Ding ding!
Fake it till you make it?
I've worked in some pretty intense working environments where things happen and have to move quickly. I'm not paid to sit around on my duff all day. Wouldn't that be nice? Being a family man now with a working spouse and two young kids, there's always tons of stuff that needs to be done on the homefront too. You just get so used to doing things and getting things done after awhile that it becomes second nature. Or maybe you experience the pain of procrastination enough times that you finally manage to break free of that and become a little more proactive.
I'll quote crazedrat here, or at least one of their apparent fifteen different accounts, that I got out of Golden's sig. No idea where this was originally posted.
Could not agree more.
Things started up
very quickly with my wife, closely resembling an Activity relationship. There was also the over-stimulation or yo-yo effect where you'd need some time apart too. This was an issue early on, but we learned to understand each other better and not break up because of it. Even today it's still most closely matches Activity and not Duality, and it's great. My parents are conflictors, an SEI and an LIE. Yes there's 'tension' and awkwardness, but the fact is they love each other and have found ways around this.

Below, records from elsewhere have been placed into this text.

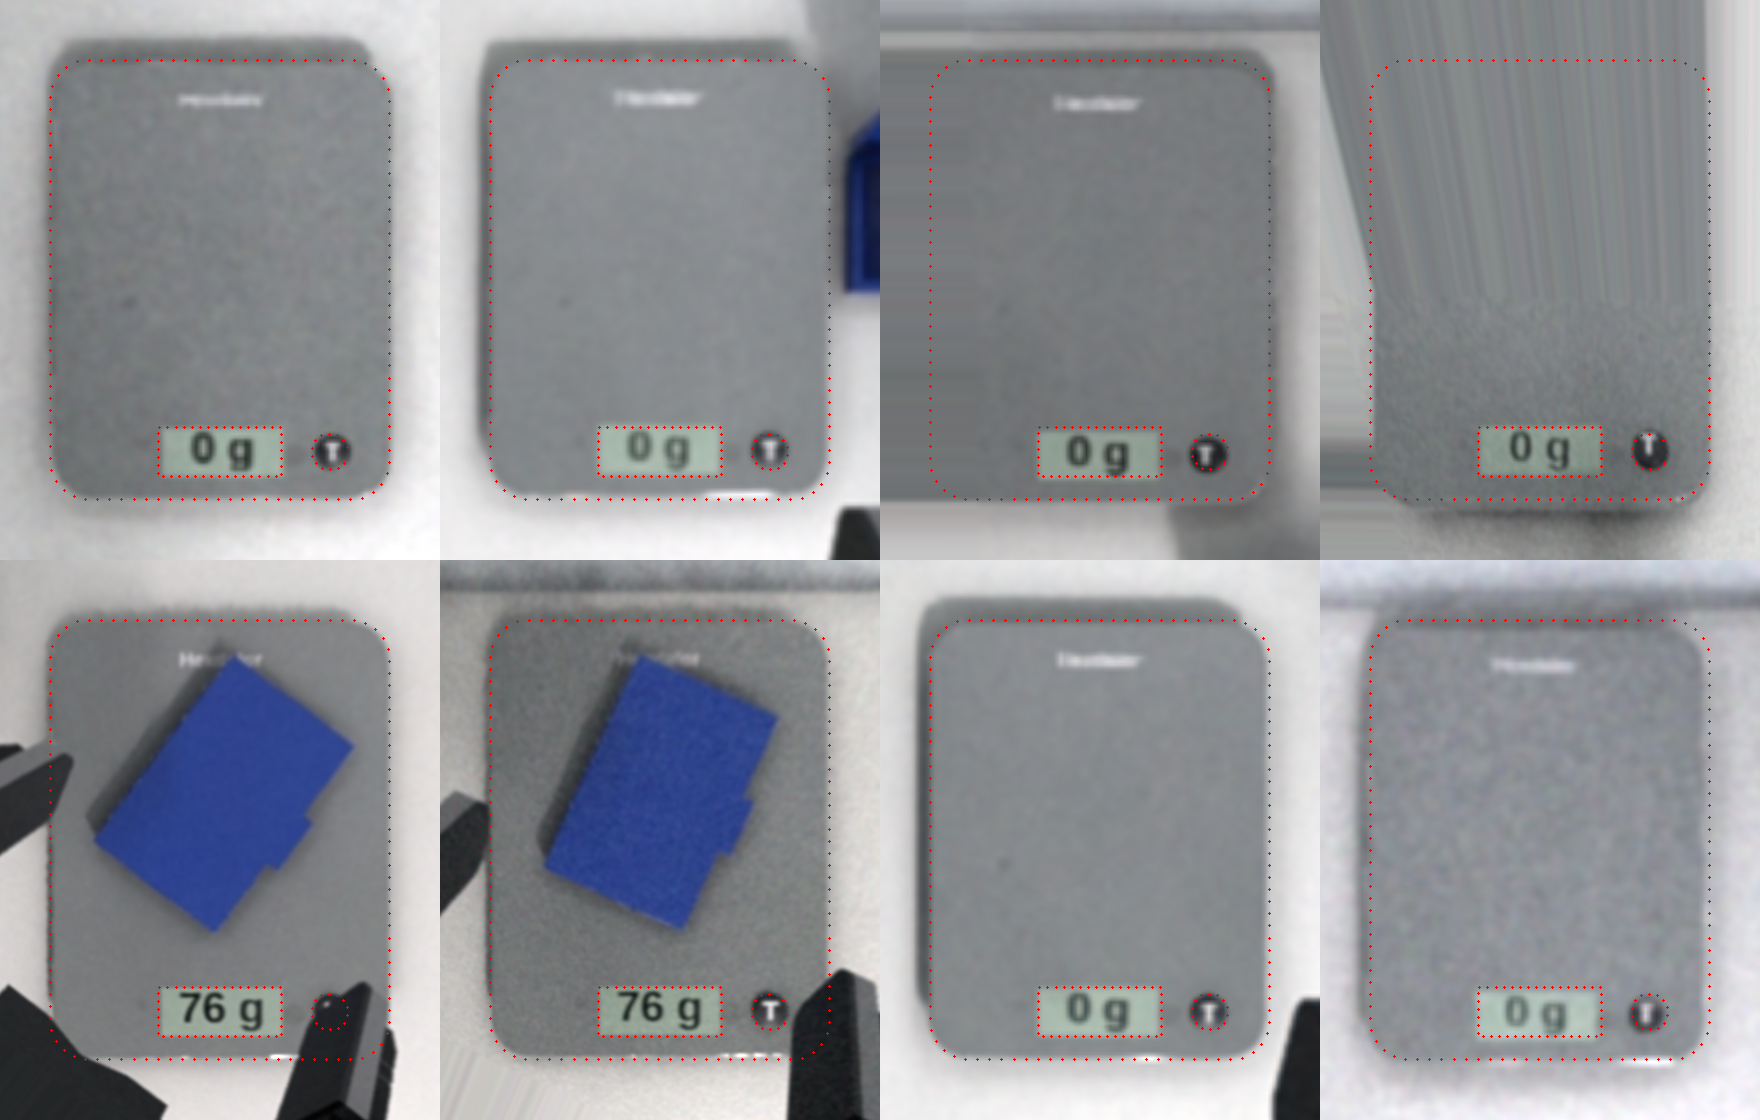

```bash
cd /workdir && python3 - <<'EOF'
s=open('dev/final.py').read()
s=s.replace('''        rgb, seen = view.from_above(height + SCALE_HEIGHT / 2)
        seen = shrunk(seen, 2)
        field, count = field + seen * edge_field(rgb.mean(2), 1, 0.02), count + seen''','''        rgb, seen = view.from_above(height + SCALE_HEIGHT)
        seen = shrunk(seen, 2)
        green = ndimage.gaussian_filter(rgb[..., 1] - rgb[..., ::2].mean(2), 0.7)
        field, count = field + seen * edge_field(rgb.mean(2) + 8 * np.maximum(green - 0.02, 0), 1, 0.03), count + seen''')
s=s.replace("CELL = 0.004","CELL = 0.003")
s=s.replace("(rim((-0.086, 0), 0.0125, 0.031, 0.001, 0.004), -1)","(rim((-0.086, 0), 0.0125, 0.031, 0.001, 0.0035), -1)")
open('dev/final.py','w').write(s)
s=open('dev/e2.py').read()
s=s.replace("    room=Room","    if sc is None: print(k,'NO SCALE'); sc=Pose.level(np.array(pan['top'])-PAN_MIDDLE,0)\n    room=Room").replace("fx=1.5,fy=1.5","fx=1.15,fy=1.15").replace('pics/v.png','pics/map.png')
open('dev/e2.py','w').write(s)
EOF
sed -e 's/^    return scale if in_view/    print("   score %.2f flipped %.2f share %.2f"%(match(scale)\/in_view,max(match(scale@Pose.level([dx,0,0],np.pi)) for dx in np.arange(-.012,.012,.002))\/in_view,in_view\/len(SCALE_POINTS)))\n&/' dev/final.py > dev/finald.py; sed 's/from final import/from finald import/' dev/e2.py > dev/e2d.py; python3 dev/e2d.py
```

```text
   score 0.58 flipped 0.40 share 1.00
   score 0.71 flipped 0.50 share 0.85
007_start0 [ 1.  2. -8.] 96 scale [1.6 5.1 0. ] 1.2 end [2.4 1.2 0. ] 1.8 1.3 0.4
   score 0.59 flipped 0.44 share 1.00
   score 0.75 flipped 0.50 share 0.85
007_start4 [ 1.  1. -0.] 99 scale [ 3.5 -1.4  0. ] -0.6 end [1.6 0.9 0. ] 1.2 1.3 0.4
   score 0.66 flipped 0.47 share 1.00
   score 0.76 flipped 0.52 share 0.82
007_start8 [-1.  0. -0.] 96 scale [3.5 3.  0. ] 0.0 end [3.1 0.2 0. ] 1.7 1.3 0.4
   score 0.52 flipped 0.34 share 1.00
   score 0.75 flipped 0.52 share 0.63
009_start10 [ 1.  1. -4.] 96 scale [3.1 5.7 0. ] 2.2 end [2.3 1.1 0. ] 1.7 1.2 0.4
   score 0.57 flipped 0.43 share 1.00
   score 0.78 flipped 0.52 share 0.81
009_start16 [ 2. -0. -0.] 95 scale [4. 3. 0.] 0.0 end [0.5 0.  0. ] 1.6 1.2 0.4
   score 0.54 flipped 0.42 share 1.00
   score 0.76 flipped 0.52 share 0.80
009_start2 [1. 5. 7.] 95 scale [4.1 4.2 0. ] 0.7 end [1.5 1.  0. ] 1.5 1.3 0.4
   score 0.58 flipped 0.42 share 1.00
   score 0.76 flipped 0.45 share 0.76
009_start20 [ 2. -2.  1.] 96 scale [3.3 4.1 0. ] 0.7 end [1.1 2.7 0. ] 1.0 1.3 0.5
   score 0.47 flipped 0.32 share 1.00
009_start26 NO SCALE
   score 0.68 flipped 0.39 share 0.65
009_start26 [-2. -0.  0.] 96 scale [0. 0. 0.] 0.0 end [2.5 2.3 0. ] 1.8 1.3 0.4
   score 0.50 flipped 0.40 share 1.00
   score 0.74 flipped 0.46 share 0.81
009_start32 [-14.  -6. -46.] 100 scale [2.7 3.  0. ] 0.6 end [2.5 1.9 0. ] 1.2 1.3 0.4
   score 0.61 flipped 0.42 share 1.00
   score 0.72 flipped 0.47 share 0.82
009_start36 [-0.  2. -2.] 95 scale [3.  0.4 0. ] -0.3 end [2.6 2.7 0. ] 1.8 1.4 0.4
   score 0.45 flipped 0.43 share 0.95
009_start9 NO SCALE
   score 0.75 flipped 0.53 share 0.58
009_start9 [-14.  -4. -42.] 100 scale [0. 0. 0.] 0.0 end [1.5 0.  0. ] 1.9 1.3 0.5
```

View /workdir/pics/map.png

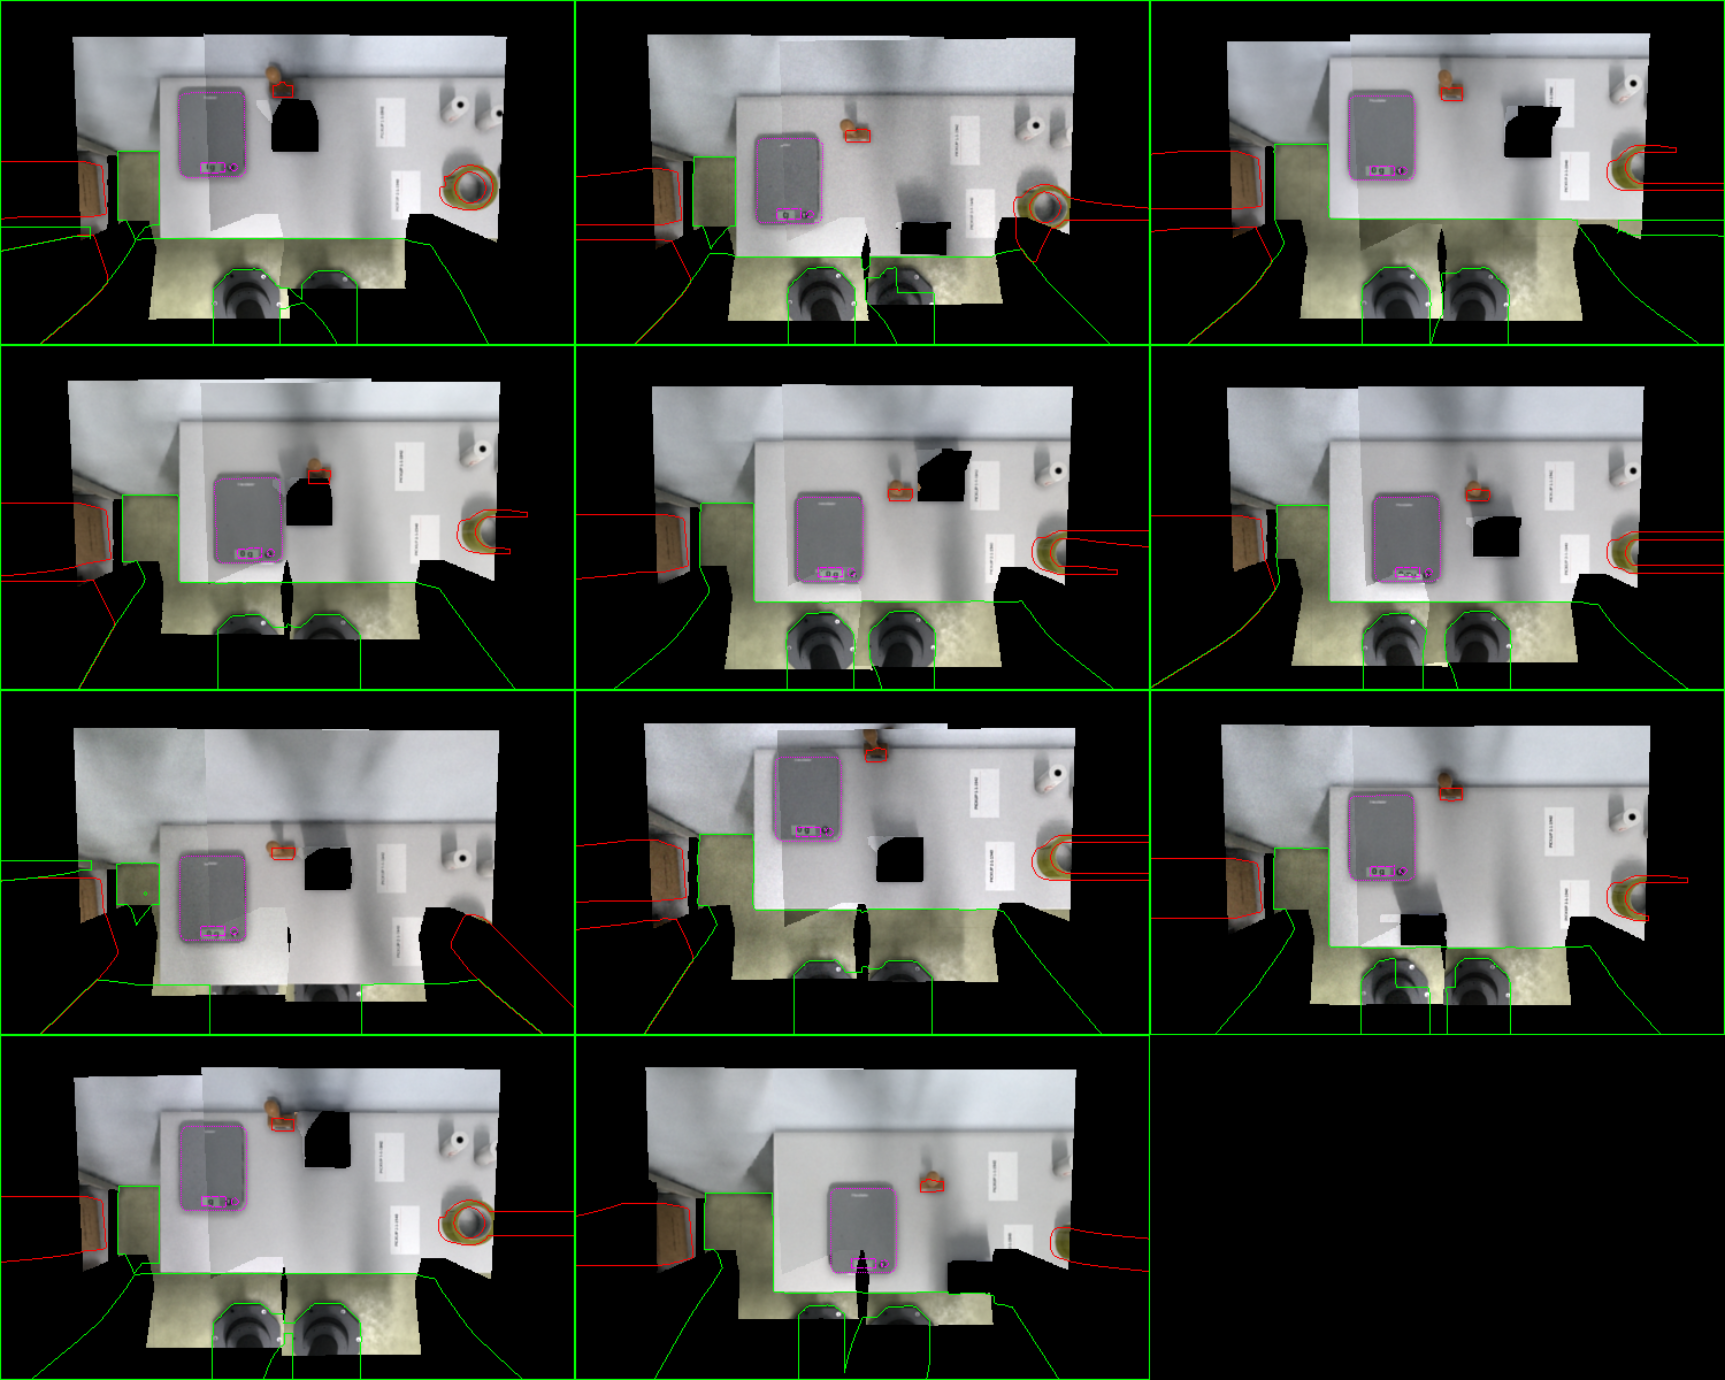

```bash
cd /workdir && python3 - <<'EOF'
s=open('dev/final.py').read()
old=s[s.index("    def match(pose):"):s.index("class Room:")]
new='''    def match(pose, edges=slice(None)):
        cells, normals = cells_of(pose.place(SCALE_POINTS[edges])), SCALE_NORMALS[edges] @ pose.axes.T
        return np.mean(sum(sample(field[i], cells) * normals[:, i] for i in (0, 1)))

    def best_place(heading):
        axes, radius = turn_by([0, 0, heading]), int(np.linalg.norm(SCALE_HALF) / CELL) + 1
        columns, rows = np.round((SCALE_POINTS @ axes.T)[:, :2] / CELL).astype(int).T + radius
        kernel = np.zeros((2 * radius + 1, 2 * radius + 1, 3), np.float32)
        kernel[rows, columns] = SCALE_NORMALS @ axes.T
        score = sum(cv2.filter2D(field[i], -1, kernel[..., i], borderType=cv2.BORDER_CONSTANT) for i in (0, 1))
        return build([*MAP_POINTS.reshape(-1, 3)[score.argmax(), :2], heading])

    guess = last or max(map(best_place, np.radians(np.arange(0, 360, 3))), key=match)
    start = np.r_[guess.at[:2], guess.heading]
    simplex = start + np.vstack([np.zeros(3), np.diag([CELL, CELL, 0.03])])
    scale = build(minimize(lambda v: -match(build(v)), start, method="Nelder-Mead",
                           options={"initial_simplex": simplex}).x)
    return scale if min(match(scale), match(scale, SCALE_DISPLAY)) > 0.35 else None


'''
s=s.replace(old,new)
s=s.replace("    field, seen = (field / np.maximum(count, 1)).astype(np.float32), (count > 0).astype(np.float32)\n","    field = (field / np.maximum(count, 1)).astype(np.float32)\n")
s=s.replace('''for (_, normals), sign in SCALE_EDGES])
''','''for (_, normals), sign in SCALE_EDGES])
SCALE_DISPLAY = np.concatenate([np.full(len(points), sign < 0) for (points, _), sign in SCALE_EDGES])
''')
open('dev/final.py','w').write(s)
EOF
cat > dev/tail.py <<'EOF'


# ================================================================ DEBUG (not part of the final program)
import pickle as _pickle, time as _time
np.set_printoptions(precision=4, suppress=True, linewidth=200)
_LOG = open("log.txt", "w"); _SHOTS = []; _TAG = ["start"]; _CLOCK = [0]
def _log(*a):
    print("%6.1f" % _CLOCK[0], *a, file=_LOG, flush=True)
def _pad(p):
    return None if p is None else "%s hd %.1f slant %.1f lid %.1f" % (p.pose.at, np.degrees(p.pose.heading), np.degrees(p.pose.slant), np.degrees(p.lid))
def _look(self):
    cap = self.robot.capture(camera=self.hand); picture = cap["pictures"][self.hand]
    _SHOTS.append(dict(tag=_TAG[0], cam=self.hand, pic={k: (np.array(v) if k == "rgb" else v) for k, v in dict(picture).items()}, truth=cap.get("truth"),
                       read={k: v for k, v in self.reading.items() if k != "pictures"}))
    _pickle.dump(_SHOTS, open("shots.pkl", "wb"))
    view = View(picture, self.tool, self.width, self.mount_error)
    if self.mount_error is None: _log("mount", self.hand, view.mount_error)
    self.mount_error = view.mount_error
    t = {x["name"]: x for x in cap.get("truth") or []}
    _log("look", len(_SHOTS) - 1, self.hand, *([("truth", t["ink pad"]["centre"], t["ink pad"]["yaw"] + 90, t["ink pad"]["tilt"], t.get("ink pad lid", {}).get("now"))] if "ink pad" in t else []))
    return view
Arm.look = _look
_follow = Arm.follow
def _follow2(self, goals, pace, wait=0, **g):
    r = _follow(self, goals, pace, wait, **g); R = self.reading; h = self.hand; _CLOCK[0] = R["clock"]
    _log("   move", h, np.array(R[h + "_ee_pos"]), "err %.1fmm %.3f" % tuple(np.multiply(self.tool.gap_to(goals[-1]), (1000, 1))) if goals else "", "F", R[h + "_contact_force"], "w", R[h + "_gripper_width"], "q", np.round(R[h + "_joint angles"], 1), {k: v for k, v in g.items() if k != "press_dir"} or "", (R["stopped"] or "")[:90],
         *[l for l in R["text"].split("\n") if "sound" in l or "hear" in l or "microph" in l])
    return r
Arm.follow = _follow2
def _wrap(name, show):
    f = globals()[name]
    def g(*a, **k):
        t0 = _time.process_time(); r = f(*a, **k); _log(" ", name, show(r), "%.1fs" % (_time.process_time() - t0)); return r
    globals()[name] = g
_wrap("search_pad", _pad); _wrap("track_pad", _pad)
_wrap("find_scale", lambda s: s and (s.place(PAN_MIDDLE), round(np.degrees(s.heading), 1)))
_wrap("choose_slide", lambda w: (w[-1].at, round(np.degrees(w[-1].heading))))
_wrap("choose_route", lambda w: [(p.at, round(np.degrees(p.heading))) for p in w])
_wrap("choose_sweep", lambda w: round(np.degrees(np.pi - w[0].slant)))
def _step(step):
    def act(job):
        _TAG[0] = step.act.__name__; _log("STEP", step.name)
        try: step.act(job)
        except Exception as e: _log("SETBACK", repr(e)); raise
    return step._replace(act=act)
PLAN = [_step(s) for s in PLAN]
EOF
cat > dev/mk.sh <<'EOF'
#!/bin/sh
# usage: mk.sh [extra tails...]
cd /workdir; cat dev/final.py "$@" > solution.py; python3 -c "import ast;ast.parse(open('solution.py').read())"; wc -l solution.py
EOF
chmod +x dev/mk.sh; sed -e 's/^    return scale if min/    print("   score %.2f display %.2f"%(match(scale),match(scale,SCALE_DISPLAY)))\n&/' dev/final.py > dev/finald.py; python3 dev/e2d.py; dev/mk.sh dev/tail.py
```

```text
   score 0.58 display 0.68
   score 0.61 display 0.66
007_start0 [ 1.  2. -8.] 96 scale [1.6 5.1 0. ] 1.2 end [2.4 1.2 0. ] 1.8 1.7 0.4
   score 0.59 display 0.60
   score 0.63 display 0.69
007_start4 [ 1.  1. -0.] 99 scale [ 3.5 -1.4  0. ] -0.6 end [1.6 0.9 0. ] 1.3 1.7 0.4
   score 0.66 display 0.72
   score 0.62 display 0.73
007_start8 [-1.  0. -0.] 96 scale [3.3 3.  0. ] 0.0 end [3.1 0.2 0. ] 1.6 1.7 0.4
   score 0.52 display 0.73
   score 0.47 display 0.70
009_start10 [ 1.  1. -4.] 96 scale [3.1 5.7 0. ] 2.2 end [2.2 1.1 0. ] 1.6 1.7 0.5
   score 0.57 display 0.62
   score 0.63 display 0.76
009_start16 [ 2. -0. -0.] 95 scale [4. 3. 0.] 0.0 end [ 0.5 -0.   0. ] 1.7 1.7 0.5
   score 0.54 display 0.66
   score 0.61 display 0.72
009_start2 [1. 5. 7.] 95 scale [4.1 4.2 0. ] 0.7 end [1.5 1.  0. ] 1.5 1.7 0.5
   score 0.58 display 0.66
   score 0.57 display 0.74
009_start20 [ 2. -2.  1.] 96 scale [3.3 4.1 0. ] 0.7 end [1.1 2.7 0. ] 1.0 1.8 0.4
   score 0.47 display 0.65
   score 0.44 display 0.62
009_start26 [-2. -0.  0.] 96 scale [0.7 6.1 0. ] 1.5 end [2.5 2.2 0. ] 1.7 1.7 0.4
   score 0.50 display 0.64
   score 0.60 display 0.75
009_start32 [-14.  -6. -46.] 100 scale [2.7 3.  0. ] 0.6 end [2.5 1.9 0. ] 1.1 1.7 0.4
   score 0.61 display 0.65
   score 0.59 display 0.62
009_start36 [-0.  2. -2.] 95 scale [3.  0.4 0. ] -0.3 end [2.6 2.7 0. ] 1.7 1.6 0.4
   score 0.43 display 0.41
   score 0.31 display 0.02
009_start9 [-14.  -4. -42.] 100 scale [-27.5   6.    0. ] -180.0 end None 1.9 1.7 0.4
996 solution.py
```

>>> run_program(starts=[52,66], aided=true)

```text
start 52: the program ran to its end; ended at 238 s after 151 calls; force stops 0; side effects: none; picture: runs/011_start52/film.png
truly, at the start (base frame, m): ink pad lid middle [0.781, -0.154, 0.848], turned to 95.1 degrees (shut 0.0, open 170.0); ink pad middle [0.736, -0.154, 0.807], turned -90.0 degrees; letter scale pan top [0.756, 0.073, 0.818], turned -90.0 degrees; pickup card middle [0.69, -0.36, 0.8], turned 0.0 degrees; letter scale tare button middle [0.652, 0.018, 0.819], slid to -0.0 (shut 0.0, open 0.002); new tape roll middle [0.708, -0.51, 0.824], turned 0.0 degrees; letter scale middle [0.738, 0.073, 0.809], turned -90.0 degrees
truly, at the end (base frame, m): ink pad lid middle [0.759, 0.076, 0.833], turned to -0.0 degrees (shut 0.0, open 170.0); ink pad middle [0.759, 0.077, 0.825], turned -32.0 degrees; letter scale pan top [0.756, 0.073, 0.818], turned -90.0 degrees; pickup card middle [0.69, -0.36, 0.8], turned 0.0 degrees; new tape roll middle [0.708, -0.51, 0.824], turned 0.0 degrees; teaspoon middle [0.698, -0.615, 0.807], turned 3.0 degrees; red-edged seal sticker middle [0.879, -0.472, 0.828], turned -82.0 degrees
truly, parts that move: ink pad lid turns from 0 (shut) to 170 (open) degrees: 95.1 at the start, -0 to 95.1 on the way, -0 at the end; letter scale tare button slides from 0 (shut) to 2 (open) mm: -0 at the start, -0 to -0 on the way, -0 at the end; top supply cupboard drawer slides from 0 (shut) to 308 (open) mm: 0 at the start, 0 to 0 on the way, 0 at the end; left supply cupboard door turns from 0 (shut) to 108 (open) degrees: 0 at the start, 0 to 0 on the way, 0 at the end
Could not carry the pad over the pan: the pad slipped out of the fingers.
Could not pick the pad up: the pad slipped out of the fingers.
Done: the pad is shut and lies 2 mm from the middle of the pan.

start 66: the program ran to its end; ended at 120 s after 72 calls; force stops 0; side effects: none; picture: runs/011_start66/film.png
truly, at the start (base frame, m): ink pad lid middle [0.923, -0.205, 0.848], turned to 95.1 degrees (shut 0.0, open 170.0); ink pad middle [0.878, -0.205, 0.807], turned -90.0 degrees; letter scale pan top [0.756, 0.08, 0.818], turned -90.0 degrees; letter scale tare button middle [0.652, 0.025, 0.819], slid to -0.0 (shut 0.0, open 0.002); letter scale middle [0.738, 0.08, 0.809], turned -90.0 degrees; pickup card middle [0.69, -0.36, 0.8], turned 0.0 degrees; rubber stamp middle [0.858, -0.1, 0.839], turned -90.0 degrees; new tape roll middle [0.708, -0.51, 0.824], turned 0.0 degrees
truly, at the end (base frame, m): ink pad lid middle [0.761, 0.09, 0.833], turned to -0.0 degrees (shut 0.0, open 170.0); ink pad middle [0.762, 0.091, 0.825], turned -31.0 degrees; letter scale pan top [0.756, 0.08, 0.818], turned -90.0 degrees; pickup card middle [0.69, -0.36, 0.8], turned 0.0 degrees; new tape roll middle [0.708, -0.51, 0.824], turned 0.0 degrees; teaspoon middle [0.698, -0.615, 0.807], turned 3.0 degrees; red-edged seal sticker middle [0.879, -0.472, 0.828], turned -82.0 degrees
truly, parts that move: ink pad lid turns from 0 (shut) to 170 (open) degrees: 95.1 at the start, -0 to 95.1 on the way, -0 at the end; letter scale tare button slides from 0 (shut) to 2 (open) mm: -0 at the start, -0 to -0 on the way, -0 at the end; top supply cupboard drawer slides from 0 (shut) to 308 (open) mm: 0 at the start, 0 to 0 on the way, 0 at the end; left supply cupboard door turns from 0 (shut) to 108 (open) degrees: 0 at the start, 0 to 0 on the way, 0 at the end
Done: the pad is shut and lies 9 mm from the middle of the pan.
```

My wife and I have turned whatever awkwardness there is in an activity style relationship and turned it into a bit of a game which just makes things spicier and even better.
She's definitely ESI, and not SEE too. You don't need to have a duality relationship in order to have a very good long-term, loving, and passionate relationship and I think that's very important to realize. Reading the socionics.com duality description, after it gets done idealizing and glorifying relations of duality, they then spend the next
three paragraphs warning about NOT idealizing it too much along with all of the other pitfalls and how there's more to it than that. And indeed there is. In the case of my wife and I, we both eventually wanted to have a family, we both highly valued education, had similar work ethics, views on life, political orientation, literally everything else was a good match. So what little awkwardness there was from activity vs duality was easily dealt with. If a bunch of those things weren't in sync then even a duality would not be enough to hold things together, which is also mentioned in the socionics.com duality description.